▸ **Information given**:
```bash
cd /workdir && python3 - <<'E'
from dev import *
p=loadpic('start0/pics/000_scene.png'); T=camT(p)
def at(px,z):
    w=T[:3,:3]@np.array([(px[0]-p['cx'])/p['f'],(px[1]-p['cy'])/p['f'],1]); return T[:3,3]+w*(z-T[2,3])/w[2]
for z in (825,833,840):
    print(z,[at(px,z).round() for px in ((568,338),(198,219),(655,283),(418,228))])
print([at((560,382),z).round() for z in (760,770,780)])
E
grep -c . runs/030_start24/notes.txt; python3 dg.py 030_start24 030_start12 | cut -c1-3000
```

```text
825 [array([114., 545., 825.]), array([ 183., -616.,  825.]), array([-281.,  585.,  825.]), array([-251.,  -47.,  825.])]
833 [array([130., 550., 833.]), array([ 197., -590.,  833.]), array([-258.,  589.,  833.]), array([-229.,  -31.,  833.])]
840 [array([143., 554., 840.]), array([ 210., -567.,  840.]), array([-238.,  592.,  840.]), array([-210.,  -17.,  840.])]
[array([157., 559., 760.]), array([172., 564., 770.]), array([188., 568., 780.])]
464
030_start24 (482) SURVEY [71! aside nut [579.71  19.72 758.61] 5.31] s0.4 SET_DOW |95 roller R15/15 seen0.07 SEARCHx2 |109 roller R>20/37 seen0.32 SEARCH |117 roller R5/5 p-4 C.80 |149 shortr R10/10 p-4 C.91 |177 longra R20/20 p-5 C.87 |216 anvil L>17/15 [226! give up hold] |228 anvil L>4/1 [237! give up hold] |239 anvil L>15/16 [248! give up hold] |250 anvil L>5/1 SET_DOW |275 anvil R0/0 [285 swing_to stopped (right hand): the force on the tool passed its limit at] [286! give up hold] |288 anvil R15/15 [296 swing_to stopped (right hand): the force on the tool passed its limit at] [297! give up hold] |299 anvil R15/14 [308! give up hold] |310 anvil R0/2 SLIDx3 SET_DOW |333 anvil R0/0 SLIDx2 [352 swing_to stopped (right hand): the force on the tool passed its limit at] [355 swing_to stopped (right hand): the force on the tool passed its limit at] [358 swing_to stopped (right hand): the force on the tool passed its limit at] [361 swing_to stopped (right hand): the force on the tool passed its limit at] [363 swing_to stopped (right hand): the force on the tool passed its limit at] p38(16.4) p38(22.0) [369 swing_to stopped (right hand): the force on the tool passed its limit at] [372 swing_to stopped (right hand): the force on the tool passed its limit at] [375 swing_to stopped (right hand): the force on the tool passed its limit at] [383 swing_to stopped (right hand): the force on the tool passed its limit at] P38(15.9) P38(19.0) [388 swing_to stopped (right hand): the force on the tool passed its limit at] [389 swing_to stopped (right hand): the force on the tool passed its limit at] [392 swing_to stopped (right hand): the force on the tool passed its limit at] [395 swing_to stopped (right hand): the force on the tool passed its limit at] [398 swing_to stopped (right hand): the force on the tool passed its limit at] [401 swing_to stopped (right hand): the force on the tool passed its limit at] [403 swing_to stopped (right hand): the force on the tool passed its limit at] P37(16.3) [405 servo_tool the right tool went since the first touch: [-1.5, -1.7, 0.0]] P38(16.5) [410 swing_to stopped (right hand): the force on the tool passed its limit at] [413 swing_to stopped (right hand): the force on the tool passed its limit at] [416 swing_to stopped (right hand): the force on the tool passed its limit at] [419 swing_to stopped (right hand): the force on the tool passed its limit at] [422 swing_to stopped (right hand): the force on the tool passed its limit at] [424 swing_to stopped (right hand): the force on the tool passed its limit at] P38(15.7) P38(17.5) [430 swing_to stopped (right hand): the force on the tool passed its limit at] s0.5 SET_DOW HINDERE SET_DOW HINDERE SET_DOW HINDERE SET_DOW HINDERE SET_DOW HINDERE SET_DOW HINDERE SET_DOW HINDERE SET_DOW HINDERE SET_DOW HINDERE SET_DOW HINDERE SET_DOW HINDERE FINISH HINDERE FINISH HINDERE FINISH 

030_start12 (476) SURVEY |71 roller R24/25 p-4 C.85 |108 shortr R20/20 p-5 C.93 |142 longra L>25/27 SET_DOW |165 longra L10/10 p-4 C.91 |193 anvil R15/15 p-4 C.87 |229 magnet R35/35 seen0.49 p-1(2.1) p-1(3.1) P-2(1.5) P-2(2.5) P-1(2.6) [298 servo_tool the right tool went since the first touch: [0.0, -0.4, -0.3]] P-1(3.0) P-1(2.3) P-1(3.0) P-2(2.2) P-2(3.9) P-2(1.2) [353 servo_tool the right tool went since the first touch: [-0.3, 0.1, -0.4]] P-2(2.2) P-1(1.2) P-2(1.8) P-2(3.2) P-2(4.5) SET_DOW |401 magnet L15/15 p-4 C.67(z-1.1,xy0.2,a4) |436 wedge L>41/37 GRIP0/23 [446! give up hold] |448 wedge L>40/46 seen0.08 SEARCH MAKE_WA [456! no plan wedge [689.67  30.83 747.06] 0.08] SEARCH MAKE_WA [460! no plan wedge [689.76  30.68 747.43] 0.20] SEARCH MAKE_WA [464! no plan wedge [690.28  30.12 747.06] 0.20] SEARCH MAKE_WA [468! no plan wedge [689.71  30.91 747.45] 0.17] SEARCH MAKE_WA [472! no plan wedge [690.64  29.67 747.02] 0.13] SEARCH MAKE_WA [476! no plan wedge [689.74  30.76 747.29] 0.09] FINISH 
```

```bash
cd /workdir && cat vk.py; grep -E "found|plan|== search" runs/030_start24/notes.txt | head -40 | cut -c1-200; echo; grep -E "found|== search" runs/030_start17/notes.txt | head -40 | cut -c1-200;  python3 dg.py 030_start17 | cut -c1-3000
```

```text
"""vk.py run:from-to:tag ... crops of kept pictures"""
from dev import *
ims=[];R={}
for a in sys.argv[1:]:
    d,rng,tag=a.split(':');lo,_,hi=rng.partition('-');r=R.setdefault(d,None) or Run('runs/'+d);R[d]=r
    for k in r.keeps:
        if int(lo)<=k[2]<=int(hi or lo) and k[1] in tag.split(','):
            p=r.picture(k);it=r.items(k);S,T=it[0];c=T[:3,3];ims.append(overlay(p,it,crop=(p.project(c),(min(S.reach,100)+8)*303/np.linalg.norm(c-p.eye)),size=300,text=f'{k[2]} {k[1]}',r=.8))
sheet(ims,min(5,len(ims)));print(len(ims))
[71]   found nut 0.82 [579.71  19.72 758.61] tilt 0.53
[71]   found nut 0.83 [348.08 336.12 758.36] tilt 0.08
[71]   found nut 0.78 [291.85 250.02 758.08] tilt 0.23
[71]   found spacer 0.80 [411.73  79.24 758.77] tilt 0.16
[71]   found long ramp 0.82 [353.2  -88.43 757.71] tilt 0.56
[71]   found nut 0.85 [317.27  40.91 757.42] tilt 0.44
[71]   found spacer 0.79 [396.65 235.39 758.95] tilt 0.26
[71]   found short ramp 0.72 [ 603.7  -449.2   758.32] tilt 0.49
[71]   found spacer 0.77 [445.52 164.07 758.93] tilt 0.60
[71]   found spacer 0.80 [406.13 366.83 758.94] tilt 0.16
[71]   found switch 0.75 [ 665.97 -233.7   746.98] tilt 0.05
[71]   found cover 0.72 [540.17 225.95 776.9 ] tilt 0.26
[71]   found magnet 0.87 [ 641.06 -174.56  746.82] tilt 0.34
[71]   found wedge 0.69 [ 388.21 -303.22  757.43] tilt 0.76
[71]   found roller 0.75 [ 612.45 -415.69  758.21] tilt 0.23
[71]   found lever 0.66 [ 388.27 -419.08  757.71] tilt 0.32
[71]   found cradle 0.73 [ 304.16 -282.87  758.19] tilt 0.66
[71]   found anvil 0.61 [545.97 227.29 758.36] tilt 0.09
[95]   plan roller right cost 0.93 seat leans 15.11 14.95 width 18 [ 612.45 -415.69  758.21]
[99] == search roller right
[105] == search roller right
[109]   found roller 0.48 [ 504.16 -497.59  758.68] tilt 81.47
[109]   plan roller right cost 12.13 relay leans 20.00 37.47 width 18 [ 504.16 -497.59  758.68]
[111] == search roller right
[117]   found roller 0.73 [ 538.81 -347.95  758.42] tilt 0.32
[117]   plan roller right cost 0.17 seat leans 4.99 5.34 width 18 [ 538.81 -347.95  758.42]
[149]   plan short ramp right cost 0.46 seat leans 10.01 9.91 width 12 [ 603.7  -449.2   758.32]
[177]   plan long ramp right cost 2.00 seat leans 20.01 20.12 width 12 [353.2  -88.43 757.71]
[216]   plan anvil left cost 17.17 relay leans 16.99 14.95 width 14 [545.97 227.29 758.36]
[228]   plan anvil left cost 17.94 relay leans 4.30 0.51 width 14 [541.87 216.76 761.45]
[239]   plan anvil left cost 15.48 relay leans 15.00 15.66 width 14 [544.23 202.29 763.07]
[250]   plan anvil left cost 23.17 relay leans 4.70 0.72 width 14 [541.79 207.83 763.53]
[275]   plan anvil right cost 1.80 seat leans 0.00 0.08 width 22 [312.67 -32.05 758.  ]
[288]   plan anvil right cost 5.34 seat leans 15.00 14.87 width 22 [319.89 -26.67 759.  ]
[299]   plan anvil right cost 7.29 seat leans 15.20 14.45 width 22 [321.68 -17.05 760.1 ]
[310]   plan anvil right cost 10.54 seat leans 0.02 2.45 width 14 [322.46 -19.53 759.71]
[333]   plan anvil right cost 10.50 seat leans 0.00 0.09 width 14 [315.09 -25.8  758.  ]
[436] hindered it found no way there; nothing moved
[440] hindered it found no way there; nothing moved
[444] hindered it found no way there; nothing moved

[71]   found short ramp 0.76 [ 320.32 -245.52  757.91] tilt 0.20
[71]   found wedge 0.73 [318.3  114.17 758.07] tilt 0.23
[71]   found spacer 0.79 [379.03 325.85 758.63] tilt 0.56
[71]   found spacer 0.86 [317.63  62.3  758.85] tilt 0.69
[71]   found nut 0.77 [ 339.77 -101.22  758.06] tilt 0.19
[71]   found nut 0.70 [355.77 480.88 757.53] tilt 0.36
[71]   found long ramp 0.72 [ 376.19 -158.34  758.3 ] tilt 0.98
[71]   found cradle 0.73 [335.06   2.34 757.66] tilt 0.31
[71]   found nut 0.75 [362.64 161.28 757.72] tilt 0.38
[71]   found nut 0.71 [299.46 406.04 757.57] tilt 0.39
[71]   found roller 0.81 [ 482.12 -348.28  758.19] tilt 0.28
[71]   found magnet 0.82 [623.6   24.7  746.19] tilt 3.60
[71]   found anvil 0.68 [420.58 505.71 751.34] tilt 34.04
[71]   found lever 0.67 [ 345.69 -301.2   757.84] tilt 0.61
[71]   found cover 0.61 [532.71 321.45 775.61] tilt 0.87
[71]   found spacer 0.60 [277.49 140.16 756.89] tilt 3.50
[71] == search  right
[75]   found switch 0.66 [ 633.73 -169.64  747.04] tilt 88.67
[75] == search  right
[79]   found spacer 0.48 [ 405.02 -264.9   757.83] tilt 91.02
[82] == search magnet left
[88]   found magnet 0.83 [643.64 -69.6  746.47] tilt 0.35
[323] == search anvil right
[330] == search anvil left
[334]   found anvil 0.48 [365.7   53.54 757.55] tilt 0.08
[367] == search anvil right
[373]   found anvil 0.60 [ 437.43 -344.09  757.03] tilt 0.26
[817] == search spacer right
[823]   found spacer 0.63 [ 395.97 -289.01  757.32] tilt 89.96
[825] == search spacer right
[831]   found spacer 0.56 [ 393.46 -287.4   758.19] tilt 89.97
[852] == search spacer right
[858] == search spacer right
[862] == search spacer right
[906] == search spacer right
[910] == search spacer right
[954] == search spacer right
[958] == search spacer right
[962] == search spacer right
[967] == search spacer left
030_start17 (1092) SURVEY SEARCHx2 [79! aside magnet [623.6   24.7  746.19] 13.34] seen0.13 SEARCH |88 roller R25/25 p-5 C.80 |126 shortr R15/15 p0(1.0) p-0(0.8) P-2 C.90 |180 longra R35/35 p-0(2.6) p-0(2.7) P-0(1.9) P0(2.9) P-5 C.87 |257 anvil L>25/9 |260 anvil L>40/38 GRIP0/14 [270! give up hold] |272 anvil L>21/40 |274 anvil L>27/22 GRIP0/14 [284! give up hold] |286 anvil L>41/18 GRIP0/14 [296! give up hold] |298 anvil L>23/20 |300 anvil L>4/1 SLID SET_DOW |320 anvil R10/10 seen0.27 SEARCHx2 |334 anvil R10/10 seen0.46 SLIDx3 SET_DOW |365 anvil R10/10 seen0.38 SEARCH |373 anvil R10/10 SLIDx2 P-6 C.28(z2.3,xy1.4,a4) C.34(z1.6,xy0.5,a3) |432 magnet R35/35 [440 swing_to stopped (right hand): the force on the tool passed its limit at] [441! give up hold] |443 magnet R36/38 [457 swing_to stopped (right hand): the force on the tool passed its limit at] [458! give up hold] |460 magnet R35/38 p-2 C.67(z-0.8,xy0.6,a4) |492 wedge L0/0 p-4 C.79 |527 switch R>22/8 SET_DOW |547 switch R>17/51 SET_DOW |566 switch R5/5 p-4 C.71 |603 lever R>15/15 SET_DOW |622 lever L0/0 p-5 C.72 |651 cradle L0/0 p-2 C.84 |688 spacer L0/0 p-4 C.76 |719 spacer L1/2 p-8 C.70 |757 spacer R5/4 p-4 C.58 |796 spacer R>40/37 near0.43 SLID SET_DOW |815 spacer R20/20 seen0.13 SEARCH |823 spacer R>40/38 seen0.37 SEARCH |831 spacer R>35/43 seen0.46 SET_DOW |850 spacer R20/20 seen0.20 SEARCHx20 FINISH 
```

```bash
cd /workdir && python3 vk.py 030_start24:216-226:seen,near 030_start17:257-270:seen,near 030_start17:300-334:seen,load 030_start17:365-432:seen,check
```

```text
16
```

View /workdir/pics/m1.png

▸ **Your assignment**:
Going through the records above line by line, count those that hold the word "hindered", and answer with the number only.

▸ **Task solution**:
3